Harry began with a volley of questions aimed at Morris, but the clemar wasn’t playing ball. “The bloody hell are ye on about?” he exclaimed, somewhere between fearful and furious. “Monsters? In Martira? Y-yer off your damn rocker! There’s only two monsters here, and I’m lookin’ right at ‘em!” He pointed a shaking, irate finger at Molly and Heismay.
Around him, the guards' expressions tightened alongside their grips on their weapons. Band had to admit, the demihumans were in a bad spot right now. It didn’t matter what condition the children were in; the fact that a monster had taken them and brought them here was proof of Molly’s guilt. If not for the spider’s huge size and intimidation factor, he suspected that the guard corps would have already taken action. The main problem was that there was no telling how many of the guards were in on it.

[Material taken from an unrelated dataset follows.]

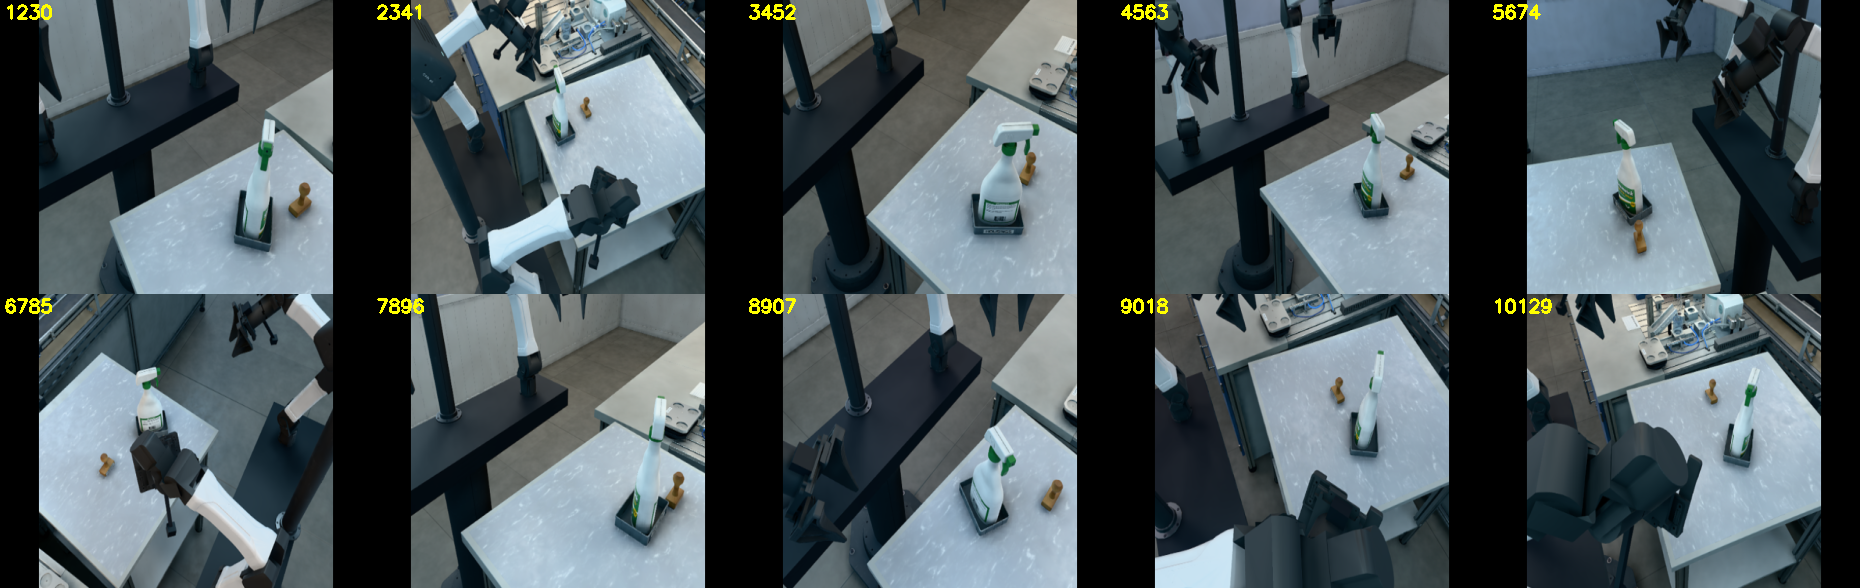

If the corruption went all the way up to Bardon, trying to negotiate was a foregone conclusion to begin with, and if he was the innocent captain of a crooked unit, things wouldn’t be much better.
Of course, if the guards dealt with Molly and took the kids back, time would tell. If the kidnapping stopped, the blame would rest on Molly, but if they continued, she’d be proven innocent. It would take a follow-up investigation to bring the real truth to light in such a case, but Band was loath to do things that way. Children weren’t pawns on a chessboard, after all. This had to be solved
today. Now that the guards knew where the children were, the cat was out of the bag, after all. There was no going back now.
When Amaterasu approached Morris and his compatriots, the man recoiled. “Hey! Back off!” He glared at Band and Harry. “Get your mangy mutt away from me!” His indignation became confusion for a moment as the wolf recoiled in her own way, but when her inquisitive sniffing turned into growling, he responded by lowering his spear. “Back! I’m warnin’ you!”
The situation seemed liable to escalate. Band glanced at Kit to see if he planned to say anything, but the knight held his tongue. The detective couldn’t blame him; this was a tricky situation even for someone like him, let alone a simple swordsman. Harry had tried, but Morris wasn’t about to implicate himself in anything. He had to act, and trust in his intuition.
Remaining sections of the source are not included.